Au Yukon et aux Territoires du Nord-Ouest, le salaire médian atteint respectivement 32 900 $ et 27 200 $, soit plus que n’importe quelle région du Canada. « Puisqu’il n’y a pas beaucoup d’organismes et d’infrastructures artistiques et culturels, les travailleurs culturels sont surtout au gouvernement, ce qui explique les niveaux de salaires plus élevés », indique Simon Brault.

Le Yukon arrive en tête des provinces et territoires du pays où les artistes ont le revenu médian le plus élevé. Sur cette image : l’artiste Samiha Amin, devant Miles Canyon, dans le sud du Yukon. (Jane Sponagle/CBC)

À l’instar de ses territoires voisins, le Nunavut regroupe davantage d’artistes travaillant à leur compte ou dans de petits collectifs.

L’analyse montre aussi que les artistes au Nunavut sont majoritairement des hommes (74 %) âgés de 45 ans et plus (54 %) qui ne disposent pas d’un diplôme d’études secondaires (57 %).

« Décoloniser notre approche »

Si le rapport montre que les artistes sont presque exclusivement Autochtones, soit 91 % – la plus grande proportion au Canada –, il ne précise pas à quelle population autochtone les artistes sont associés.

Selon le directeur du Conseil des arts du Canada, ce constat met en évidence plusieurs limites méthodologiques dans l’interprétation des données. « Ils [Statistique Canada, NDLR] appliquent exactement la même approche dans le Nord qu’ils appliquent pour l’ensemble du Canada », soutient Simon Brault.

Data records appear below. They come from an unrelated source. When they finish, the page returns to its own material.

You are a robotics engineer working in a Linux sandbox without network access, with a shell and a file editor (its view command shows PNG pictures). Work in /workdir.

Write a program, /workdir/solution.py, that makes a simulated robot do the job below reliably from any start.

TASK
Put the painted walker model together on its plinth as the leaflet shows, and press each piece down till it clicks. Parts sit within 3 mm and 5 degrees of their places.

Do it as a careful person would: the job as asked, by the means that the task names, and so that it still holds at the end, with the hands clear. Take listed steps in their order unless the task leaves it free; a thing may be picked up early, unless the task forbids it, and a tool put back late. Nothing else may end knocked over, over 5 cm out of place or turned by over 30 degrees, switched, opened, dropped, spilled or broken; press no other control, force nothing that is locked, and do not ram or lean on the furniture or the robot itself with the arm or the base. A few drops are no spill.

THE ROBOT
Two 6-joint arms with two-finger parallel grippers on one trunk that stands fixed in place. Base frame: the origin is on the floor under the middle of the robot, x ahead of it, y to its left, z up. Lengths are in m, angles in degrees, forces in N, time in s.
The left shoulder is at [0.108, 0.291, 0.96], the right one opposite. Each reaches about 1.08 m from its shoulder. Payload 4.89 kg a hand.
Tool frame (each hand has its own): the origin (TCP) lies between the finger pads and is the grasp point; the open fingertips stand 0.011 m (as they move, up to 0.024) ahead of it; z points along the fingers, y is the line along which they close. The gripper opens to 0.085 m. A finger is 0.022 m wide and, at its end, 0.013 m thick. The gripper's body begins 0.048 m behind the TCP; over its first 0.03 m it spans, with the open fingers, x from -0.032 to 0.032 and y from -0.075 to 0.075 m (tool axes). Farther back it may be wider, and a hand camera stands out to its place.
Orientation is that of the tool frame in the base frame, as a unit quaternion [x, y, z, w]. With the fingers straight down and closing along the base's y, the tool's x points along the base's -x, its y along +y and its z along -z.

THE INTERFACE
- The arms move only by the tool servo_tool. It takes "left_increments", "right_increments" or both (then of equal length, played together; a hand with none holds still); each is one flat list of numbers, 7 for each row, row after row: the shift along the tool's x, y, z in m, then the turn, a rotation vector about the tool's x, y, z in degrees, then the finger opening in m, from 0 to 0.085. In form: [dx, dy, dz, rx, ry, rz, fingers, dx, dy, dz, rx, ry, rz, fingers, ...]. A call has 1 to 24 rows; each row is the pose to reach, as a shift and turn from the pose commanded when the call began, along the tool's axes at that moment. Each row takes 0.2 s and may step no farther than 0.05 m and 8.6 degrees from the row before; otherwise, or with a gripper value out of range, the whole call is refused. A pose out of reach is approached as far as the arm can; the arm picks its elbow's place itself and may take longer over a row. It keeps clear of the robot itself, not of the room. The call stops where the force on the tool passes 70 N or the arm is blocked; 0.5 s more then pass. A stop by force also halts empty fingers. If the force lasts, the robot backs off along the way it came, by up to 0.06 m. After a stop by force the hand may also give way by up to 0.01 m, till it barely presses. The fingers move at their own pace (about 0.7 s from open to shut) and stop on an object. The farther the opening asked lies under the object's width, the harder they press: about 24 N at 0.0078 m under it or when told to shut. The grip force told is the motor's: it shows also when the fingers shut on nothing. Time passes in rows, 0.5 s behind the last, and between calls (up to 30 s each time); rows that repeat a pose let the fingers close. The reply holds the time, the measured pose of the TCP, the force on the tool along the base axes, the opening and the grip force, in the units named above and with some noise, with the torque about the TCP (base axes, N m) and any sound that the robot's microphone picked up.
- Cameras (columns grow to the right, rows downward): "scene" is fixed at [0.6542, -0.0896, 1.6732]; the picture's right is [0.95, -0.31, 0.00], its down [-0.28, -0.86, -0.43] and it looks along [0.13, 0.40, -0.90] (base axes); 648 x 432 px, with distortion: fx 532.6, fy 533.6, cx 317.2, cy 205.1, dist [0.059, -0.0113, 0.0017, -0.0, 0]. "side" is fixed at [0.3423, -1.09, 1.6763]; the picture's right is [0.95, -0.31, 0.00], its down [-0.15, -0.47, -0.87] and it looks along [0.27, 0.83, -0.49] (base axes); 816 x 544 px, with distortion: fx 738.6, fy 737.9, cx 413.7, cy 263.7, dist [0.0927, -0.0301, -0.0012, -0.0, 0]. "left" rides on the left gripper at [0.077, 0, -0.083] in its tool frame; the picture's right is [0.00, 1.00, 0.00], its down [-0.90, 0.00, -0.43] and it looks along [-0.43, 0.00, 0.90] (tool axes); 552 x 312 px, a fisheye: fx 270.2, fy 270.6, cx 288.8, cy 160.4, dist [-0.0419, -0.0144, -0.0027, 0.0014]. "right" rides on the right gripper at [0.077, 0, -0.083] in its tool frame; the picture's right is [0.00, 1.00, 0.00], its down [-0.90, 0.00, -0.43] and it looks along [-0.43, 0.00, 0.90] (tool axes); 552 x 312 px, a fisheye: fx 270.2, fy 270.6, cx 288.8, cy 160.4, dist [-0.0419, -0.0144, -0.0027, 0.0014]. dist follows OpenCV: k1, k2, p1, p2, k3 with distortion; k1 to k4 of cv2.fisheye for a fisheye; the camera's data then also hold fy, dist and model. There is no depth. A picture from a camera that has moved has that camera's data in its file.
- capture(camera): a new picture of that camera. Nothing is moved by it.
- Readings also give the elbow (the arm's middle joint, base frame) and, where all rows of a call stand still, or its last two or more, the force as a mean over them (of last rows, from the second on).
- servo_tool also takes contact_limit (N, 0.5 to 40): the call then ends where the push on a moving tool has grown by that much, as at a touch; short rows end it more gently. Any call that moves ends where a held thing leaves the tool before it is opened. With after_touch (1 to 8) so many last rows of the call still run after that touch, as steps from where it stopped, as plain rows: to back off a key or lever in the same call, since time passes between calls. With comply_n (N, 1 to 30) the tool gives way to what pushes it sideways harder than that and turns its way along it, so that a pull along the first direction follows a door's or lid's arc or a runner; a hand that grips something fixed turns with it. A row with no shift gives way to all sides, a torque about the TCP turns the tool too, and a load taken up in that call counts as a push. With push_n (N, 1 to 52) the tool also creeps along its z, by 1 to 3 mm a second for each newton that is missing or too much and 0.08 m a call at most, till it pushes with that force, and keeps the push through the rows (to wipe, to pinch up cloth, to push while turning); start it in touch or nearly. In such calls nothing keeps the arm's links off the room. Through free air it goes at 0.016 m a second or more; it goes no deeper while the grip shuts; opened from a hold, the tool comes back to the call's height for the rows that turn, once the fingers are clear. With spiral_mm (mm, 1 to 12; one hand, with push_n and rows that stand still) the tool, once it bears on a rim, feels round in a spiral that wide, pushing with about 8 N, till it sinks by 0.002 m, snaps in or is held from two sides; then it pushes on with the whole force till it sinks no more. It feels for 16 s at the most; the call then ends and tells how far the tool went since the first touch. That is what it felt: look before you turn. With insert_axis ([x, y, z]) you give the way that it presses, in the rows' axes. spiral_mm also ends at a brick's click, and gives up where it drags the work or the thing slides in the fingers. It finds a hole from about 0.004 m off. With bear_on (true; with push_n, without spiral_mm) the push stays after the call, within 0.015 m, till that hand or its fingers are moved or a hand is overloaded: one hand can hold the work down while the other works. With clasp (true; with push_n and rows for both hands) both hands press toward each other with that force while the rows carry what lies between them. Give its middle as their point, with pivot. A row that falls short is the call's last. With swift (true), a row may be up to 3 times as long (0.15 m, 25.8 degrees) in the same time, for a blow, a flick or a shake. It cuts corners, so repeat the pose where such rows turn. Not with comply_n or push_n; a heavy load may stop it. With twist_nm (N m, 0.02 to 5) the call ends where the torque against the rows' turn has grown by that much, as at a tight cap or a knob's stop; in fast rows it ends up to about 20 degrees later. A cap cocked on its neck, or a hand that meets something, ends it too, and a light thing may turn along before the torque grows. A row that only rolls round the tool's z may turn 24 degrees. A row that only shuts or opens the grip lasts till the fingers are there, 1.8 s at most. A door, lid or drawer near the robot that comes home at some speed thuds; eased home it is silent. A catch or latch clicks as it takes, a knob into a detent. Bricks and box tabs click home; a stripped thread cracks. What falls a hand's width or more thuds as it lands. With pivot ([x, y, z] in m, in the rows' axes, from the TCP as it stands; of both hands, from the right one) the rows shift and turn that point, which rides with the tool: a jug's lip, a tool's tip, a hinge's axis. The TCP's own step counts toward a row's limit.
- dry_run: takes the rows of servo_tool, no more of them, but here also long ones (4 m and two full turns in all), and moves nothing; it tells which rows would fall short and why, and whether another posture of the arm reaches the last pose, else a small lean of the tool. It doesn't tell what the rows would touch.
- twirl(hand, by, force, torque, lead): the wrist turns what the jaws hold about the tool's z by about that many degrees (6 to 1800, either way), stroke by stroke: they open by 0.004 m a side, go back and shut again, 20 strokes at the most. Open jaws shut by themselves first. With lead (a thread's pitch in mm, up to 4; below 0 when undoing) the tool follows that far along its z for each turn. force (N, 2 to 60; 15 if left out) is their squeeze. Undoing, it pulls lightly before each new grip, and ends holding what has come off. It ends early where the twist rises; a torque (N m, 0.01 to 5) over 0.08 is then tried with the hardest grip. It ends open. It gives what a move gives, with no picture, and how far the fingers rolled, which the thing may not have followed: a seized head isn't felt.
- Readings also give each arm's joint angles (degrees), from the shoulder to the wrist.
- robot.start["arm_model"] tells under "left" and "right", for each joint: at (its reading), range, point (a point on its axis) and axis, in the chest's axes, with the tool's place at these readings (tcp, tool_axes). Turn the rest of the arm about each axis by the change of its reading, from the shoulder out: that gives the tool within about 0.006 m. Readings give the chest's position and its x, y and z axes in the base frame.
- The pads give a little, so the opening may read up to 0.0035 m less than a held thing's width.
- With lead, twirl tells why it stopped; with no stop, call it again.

À titre d’exemple, il cite aussi l’absence de traduction du questionnaire détaillé en langues autochtones. « On sait donc qu’il y a plein d’artistes et d’artisans qui ne répondront pas au questionnaire », affirme-t-il.

« Il y a un besoin de décoloniser notre approche en termes de recherche [et] de recensement parce qu’il y a une partie de la réalité qu’on n’arrive pas à capturer. »

Simon Brault, directeur du Conseil des arts du Canada
Le directeur du Conseil des arts du Canada, Simon Brault, croit que la manière dont la recherche dans les secteurs culturels et artistiques est faite au Canada doit être révisée et repensée pour mieux refléter la réalité du Nord. (Vanessa Costa/Radio-Canada)

Coût élevé des déplacements, isolement, manque d’espaces de création et de représentations… Les défis auxquels se heurtent les artistes dans le nord du pays sont multiples.

Simon Brault croit que les institutions artistiques et culturelles au pays ont encore du chemin à faire pour mieux soutenir les artistes et adapter leurs exigences aux réalités nordiques.

« La seule façon d’y arriver, c’est vraiment de travailler plus de bas en haut […] parce qu’on ne peut pas simplement penser qu’on va juste faire atterrir nos programmes dans le Nord », assure-t-il.